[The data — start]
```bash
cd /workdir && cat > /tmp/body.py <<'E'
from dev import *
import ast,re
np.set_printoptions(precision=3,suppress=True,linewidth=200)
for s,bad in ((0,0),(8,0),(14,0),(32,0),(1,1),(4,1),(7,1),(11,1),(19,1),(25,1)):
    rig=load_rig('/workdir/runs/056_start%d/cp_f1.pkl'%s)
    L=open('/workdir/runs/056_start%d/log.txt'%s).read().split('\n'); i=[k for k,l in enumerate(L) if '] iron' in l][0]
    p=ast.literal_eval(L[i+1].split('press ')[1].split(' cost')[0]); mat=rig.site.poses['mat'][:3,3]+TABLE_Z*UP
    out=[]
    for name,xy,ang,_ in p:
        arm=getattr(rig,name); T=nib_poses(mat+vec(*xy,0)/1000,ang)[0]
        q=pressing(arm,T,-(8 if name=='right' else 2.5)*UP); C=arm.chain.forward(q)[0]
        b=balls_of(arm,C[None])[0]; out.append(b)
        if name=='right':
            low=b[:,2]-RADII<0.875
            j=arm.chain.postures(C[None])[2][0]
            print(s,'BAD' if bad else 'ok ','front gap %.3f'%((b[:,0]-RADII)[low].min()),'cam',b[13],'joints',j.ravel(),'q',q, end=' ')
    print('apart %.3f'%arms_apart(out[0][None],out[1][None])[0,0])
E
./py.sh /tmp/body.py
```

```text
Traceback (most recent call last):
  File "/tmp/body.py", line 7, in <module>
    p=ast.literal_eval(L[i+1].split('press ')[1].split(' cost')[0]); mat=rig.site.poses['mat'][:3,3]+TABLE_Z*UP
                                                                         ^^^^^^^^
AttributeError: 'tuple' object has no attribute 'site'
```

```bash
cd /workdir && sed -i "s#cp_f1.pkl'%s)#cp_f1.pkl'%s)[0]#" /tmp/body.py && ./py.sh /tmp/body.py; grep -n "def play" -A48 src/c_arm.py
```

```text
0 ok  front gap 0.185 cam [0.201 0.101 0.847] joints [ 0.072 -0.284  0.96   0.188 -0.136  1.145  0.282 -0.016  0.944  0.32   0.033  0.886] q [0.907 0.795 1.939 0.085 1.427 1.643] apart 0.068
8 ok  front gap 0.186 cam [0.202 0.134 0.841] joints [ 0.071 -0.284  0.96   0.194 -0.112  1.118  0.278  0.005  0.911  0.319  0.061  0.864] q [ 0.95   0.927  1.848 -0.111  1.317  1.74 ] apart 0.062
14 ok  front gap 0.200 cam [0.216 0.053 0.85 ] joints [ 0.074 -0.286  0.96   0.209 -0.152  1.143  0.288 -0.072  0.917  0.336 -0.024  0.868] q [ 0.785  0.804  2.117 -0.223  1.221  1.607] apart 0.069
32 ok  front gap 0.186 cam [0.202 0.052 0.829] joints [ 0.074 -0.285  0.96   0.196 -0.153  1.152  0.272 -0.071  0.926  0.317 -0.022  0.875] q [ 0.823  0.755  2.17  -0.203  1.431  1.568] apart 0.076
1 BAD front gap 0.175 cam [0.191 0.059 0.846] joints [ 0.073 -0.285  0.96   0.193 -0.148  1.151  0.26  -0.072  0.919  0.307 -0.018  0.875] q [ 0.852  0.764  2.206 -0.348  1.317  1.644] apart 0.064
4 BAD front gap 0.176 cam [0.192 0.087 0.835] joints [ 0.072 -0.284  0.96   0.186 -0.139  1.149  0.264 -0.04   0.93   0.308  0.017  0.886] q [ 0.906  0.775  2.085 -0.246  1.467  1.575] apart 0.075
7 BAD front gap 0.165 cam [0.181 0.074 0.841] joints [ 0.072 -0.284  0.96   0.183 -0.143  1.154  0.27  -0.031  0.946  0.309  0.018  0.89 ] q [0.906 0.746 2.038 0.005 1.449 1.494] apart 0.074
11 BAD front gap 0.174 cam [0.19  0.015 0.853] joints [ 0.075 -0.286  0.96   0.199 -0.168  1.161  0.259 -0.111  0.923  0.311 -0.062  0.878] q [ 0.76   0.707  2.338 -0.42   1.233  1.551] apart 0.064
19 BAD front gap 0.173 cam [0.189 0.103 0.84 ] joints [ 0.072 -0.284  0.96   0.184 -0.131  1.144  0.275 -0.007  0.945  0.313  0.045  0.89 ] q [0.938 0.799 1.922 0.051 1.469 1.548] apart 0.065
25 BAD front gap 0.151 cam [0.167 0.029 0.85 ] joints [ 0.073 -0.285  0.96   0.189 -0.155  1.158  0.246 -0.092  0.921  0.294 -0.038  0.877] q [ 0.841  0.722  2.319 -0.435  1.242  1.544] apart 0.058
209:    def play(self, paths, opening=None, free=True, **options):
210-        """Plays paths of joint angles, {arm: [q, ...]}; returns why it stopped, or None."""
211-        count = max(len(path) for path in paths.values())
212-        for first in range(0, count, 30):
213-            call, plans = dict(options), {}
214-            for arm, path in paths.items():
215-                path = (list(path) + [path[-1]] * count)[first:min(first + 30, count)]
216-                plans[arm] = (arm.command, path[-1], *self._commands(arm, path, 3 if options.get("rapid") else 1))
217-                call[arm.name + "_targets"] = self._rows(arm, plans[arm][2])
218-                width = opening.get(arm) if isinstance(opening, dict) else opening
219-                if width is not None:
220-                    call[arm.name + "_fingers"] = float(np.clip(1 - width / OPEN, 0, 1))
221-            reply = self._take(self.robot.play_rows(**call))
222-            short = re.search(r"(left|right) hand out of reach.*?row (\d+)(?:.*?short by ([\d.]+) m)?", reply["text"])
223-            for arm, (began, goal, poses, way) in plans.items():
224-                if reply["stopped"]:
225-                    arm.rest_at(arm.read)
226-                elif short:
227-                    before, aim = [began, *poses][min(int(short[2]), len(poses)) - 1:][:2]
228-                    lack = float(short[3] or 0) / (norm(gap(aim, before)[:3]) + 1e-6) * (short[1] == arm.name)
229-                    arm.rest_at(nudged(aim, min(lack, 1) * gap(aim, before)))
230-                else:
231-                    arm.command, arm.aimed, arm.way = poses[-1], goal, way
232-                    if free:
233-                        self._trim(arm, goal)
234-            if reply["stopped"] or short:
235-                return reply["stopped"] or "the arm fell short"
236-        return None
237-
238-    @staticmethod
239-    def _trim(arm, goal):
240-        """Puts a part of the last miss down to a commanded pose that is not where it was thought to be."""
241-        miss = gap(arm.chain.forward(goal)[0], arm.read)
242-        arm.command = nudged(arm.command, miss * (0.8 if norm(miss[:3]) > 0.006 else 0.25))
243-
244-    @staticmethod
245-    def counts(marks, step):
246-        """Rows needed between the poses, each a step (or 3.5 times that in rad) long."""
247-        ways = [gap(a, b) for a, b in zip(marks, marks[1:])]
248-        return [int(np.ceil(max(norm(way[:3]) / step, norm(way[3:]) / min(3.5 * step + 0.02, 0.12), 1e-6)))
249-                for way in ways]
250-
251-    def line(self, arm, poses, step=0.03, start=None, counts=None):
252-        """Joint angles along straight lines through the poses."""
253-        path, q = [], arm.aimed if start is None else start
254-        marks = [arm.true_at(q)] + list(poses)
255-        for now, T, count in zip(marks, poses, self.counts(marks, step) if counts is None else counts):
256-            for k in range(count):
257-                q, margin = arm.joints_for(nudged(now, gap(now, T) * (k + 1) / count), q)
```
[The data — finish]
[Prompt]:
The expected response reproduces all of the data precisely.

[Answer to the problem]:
```bash
cd /workdir && cat > /tmp/body.py <<'E'
from dev import *
import ast,re
np.set_printoptions(precision=3,suppress=True,linewidth=200)
for s,bad in ((0,0),(8,0),(14,0),(32,0),(1,1),(4,1),(7,1),(11,1),(19,1),(25,1)):
    rig=load_rig('/workdir/runs/056_start%d/cp_f1.pkl'%s)
    L=open('/workdir/runs/056_start%d/log.txt'%s).read().split('\n'); i=[k for k,l in enumerate(L) if '] iron' in l][0]
    p=ast.literal_eval(L[i+1].split('press ')[1].split(' cost')[0]); mat=rig.site.poses['mat'][:3,3]+TABLE_Z*UP
    out=[]
    for name,xy,ang,_ in p:
        arm=getattr(rig,name); T=nib_poses(mat+vec(*xy,0)/1000,ang)[0]
        q=pressing(arm,T,-(8 if name=='right' else 2.5)*UP); C=arm.chain.forward(q)[0]
        b=balls_of(arm,C[None])[0]; out.append(b)
        if name=='right':
            low=b[:,2]-RADII<0.875
            j=arm.chain.postures(C[None])[2][0]
            print(s,'BAD' if bad else 'ok ','front gap %.3f'%((b[:,0]-RADII)[low].min()),'cam',b[13],'joints',j.ravel(),'q',q, end=' ')
    print('apart %.3f'%arms_apart(out[0][None],out[1][None])[0,0])
E
./py.sh /tmp/body.py
```

```text
Traceback (most recent call last):
  File "/tmp/body.py", line 7, in <module>
    p=ast.literal_eval(L[i+1].split('press ')[1].split(' cost')[0]); mat=rig.site.poses['mat'][:3,3]+TABLE_Z*UP
                                                                         ^^^^^^^^
AttributeError: 'tuple' object has no attribute 'site'
```

```bash
cd /workdir && sed -i "s#cp_f1.pkl'%s)#cp_f1.pkl'%s)[0]#" /tmp/body.py && ./py.sh /tmp/body.py; grep -n "def play" -A48 src/c_arm.py
```

```text
0 ok  front gap 0.185 cam [0.201 0.101 0.847] joints [ 0.072 -0.284  0.96   0.188 -0.136  1.145  0.282 -0.016  0.944  0.32   0.033  0.886] q [0.907 0.795 1.939 0.085 1.427 1.643] apart 0.068
8 ok  front gap 0.186 cam [0.202 0.134 0.841] joints [ 0.071 -0.284  0.96   0.194 -0.112  1.118  0.278  0.005  0.911  0.319  0.061  0.864] q [ 0.95   0.927  1.848 -0.111  1.317  1.74 ] apart 0.062
14 ok  front gap 0.200 cam [0.216 0.053 0.85 ] joints [ 0.074 -0.286  0.96   0.209 -0.152  1.143  0.288 -0.072  0.917  0.336 -0.024  0.868] q [ 0.785  0.804  2.117 -0.223  1.221  1.607] apart 0.069
32 ok  front gap 0.186 cam [0.202 0.052 0.829] joints [ 0.074 -0.285  0.96   0.196 -0.153  1.152  0.272 -0.071  0.926  0.317 -0.022  0.875] q [ 0.823  0.755  2.17  -0.203  1.431  1.568] apart 0.076
1 BAD front gap 0.175 cam [0.191 0.059 0.846] joints [ 0.073 -0.285  0.96   0.193 -0.148  1.151  0.26  -0.072  0.919  0.307 -0.018  0.875] q [ 0.852  0.764  2.206 -0.348  1.317  1.644] apart 0.064
4 BAD front gap 0.176 cam [0.192 0.087 0.835] joints [ 0.072 -0.284  0.96   0.186 -0.139  1.149  0.264 -0.04   0.93   0.308  0.017  0.886] q [ 0.906  0.775  2.085 -0.246  1.467  1.575] apart 0.075
7 BAD front gap 0.165 cam [0.181 0.074 0.841] joints [ 0.072 -0.284  0.96   0.183 -0.143  1.154  0.27  -0.031  0.946  0.309  0.018  0.89 ] q [0.906 0.746 2.038 0.005 1.449 1.494] apart 0.074
11 BAD front gap 0.174 cam [0.19  0.015 0.853] joints [ 0.075 -0.286  0.96   0.199 -0.168  1.161  0.259 -0.111  0.923  0.311 -0.062  0.878] q [ 0.76   0.707  2.338 -0.42   1.233  1.551] apart 0.064
19 BAD front gap 0.173 cam [0.189 0.103 0.84 ] joints [ 0.072 -0.284  0.96   0.184 -0.131  1.144  0.275 -0.007  0.945  0.313  0.045  0.89 ] q [0.938 0.799 1.922 0.051 1.469 1.548] apart 0.065
25 BAD front gap 0.151 cam [0.167 0.029 0.85 ] joints [ 0.073 -0.285  0.96   0.189 -0.155  1.158  0.246 -0.092  0.921  0.294 -0.038  0.877] q [ 0.841  0.722  2.319 -0.435  1.242  1.544] apart 0.058
209:    def play(self, paths, opening=None, free=True, **options):
210-        """Plays paths of joint angles, {arm: [q, ...]}; returns why it stopped, or None."""
211-        count = max(len(path) for path in paths.values())
212-        for first in range(0, count, 30):
213-            call, plans = dict(options), {}
214-            for arm, path in paths.items():
215-                path = (list(path) + [path[-1]] * count)[first:min(first + 30, count)]
216-                plans[arm] = (arm.command, path[-1], *self._commands(arm, path, 3 if options.get("rapid") else 1))
217-                call[arm.name + "_targets"] = self._rows(arm, plans[arm][2])
218-                width = opening.get(arm) if isinstance(opening, dict) else opening
219-                if width is not None:
220-                    call[arm.name + "_fingers"] = float(np.clip(1 - width / OPEN, 0, 1))
221-            reply = self._take(self.robot.play_rows(**call))
222-            short = re.search(r"(left|right) hand out of reach.*?row (\d+)(?:.*?short by ([\d.]+) m)?", reply["text"])
223-            for arm, (began, goal, poses, way) in plans.items():
224-                if reply["stopped"]:
225-                    arm.rest_at(arm.read)
226-                elif short:
227-                    before, aim = [began, *poses][min(int(short[2]), len(poses)) - 1:][:2]
228-                    lack = float(short[3] or 0) / (norm(gap(aim, before)[:3]) + 1e-6) * (short[1] == arm.name)
229-                    arm.rest_at(nudged(aim, min(lack, 1) * gap(aim, before)))
230-                else:
231-                    arm.command, arm.aimed, arm.way = poses[-1], goal, way
232-                    if free:
233-                        self._trim(arm, goal)
234-            if reply["stopped"] or short:
235-                return reply["stopped"] or "the arm fell short"
236-        return None
237-
238-    @staticmethod
239-    def _trim(arm, goal):
240-        """Puts a part of the last miss down to a commanded pose that is not where it was thought to be."""
241-        miss = gap(arm.chain.forward(goal)[0], arm.read)
242-        arm.command = nudged(arm.command, miss * (0.8 if norm(miss[:3]) > 0.006 else 0.25))
243-
244-    @staticmethod
245-    def counts(marks, step):
246-        """Rows needed between the poses, each a step (or 3.5 times that in rad) long."""
247-        ways = [gap(a, b) for a, b in zip(marks, marks[1:])]
248-        return [int(np.ceil(max(norm(way[:3]) / step, norm(way[3:]) / min(3.5 * step + 0.02, 0.12), 1e-6)))
249-                for way in ways]
250-
251-    def line(self, arm, poses, step=0.03, start=None, counts=None):
252-        """Joint angles along straight lines through the poses."""
253-        path, q = [], arm.aimed if start is None else start
254-        marks = [arm.true_at(q)] + list(poses)
255-        for now, T, count in zip(marks, poses, self.counts(marks, step) if counts is None else counts):
256-            for k in range(count):
257-                q, margin = arm.joints_for(nudged(now, gap(now, T) * (k + 1) / count), q)
```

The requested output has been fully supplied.